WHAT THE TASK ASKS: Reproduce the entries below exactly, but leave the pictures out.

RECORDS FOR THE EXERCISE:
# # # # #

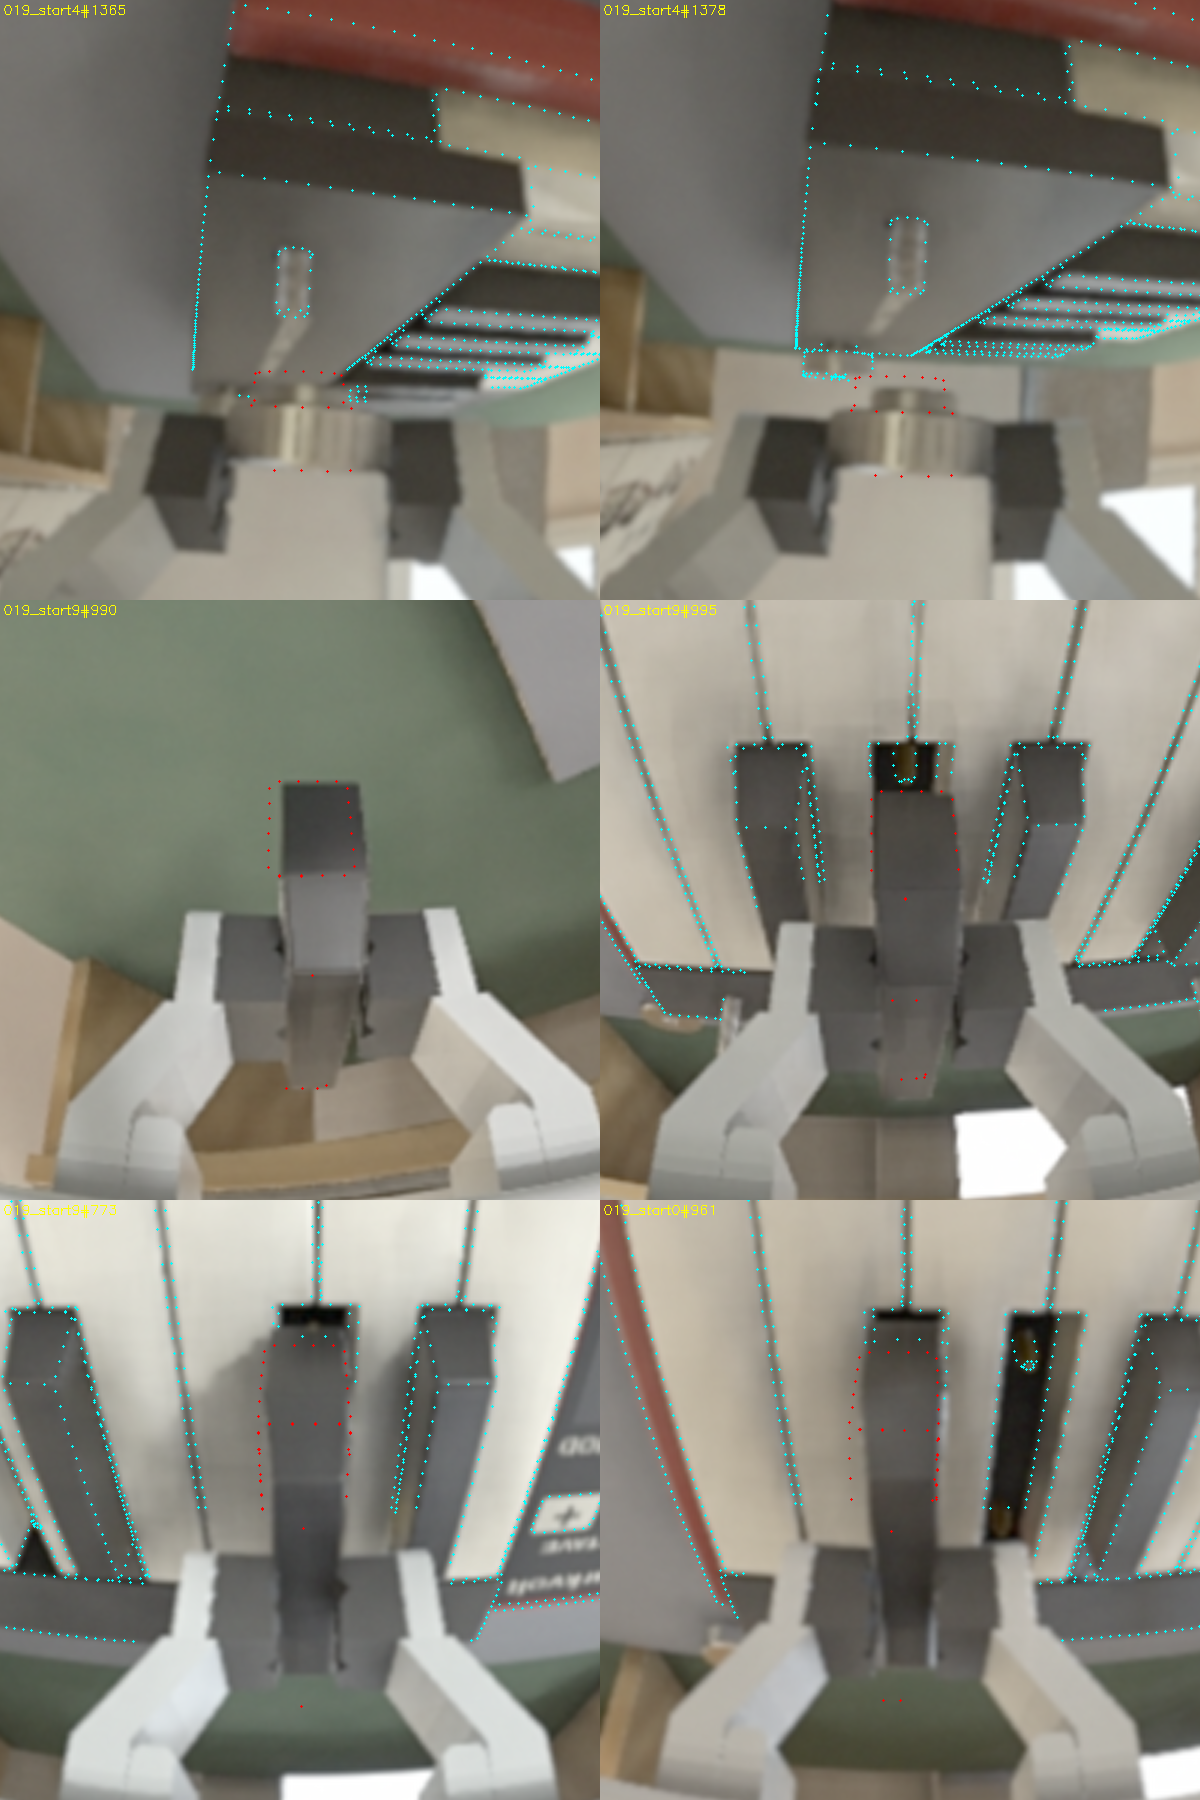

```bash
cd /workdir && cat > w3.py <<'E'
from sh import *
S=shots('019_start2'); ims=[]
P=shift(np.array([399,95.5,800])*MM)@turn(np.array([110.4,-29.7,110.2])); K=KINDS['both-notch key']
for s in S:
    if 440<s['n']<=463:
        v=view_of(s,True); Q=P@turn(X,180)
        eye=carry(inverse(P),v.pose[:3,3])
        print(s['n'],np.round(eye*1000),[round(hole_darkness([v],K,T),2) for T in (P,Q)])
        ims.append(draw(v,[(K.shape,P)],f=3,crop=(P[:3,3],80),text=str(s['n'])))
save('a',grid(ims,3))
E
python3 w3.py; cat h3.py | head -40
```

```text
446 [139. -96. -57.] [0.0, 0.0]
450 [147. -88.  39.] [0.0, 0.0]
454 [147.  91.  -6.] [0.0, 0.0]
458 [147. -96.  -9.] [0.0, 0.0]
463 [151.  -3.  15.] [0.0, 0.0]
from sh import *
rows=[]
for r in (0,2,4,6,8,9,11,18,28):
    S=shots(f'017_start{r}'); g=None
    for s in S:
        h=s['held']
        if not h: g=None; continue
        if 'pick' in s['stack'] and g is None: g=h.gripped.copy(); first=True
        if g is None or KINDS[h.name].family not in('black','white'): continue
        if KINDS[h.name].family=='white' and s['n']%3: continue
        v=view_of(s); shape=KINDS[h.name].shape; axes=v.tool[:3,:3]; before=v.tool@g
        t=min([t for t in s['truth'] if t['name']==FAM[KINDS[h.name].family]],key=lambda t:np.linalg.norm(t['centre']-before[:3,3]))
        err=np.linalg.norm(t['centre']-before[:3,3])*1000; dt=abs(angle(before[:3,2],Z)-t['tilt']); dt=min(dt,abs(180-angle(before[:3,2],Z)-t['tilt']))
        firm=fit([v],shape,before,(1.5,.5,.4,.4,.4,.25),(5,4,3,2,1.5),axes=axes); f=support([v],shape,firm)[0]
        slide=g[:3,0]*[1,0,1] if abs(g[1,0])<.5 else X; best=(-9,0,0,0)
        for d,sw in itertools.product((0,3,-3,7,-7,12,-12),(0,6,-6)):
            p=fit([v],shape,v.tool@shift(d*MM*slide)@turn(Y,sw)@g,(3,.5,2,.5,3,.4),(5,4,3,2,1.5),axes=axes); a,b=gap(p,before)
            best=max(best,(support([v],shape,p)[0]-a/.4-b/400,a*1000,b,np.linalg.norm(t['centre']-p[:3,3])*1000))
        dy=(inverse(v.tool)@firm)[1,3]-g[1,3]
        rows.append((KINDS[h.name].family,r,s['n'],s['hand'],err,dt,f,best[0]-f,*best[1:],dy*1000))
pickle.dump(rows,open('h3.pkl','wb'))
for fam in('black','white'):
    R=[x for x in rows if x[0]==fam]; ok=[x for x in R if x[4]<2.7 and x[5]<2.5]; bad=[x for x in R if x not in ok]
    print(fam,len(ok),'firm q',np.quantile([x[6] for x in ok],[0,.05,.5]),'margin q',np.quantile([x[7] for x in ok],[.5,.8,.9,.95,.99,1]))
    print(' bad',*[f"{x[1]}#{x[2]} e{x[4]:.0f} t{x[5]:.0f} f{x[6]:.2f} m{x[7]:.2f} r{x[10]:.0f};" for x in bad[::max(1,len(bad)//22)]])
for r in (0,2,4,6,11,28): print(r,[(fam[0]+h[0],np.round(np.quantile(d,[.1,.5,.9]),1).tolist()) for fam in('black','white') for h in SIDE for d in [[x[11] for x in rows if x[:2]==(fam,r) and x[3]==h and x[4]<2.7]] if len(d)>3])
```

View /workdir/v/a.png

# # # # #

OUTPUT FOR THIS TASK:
```bash
cd /workdir && cat > w3.py <<'E'
from sh import *
S=shots('019_start2'); ims=[]
P=shift(np.array([399,95.5,800])*MM)@turn(np.array([110.4,-29.7,110.2])); K=KINDS['both-notch key']
for s in S:
    if 440<s['n']<=463:
        v=view_of(s,True); Q=P@turn(X,180)
        eye=carry(inverse(P),v.pose[:3,3])
        print(s['n'],np.round(eye*1000),[round(hole_darkness([v],K,T),2) for T in (P,Q)])
        ims.append(draw(v,[(K.shape,P)],f=3,crop=(P[:3,3],80),text=str(s['n'])))
save('a',grid(ims,3))
E
python3 w3.py; cat h3.py | head -40
```

```text
446 [139. -96. -57.] [0.0, 0.0]
450 [147. -88.  39.] [0.0, 0.0]
454 [147.  91.  -6.] [0.0, 0.0]
458 [147. -96.  -9.] [0.0, 0.0]
463 [151.  -3.  15.] [0.0, 0.0]
from sh import *
rows=[]
for r in (0,2,4,6,8,9,11,18,28):
    S=shots(f'017_start{r}'); g=None
    for s in S:
        h=s['held']
        if not h: g=None; continue
        if 'pick' in s['stack'] and g is None: g=h.gripped.copy(); first=True
        if g is None or KINDS[h.name].family not in('black','white'): continue
        if KINDS[h.name].family=='white' and s['n']%3: continue
        v=view_of(s); shape=KINDS[h.name].shape; axes=v.tool[:3,:3]; before=v.tool@g
        t=min([t for t in s['truth'] if t['name']==FAM[KINDS[h.name].family]],key=lambda t:np.linalg.norm(t['centre']-before[:3,3]))
        err=np.linalg.norm(t['centre']-before[:3,3])*1000; dt=abs(angle(before[:3,2],Z)-t['tilt']); dt=min(dt,abs(180-angle(before[:3,2],Z)-t['tilt']))
        firm=fit([v],shape,before,(1.5,.5,.4,.4,.4,.25),(5,4,3,2,1.5),axes=axes); f=support([v],shape,firm)[0]
        slide=g[:3,0]*[1,0,1] if abs(g[1,0])<.5 else X; best=(-9,0,0,0)
        for d,sw in itertools.product((0,3,-3,7,-7,12,-12),(0,6,-6)):
            p=fit([v],shape,v.tool@shift(d*MM*slide)@turn(Y,sw)@g,(3,.5,2,.5,3,.4),(5,4,3,2,1.5),axes=axes); a,b=gap(p,before)
            best=max(best,(support([v],shape,p)[0]-a/.4-b/400,a*1000,b,np.linalg.norm(t['centre']-p[:3,3])*1000))
        dy=(inverse(v.tool)@firm)[1,3]-g[1,3]
        rows.append((KINDS[h.name].family,r,s['n'],s['hand'],err,dt,f,best[0]-f,*best[1:],dy*1000))
pickle.dump(rows,open('h3.pkl','wb'))
for fam in('black','white'):
    R=[x for x in rows if x[0]==fam]; ok=[x for x in R if x[4]<2.7 and x[5]<2.5]; bad=[x for x in R if x not in ok]
    print(fam,len(ok),'firm q',np.quantile([x[6] for x in ok],[0,.05,.5]),'margin q',np.quantile([x[7] for x in ok],[.5,.8,.9,.95,.99,1]))
    print(' bad',*[f"{x[1]}#{x[2]} e{x[4]:.0f} t{x[5]:.0f} f{x[6]:.2f} m{x[7]:.2f} r{x[10]:.0f};" for x in bad[::max(1,len(bad)//22)]])
for r in (0,2,4,6,11,28): print(r,[(fam[0]+h[0],np.round(np.quantile(d,[.1,.5,.9]),1).tolist()) for fam in('black','white') for h in SIDE for d in [[x[11] for x in rows if x[:2]==(fam,r) and x[3]==h and x[4]<2.7]] if len(d)>3])
```

View /workdir/v/a.png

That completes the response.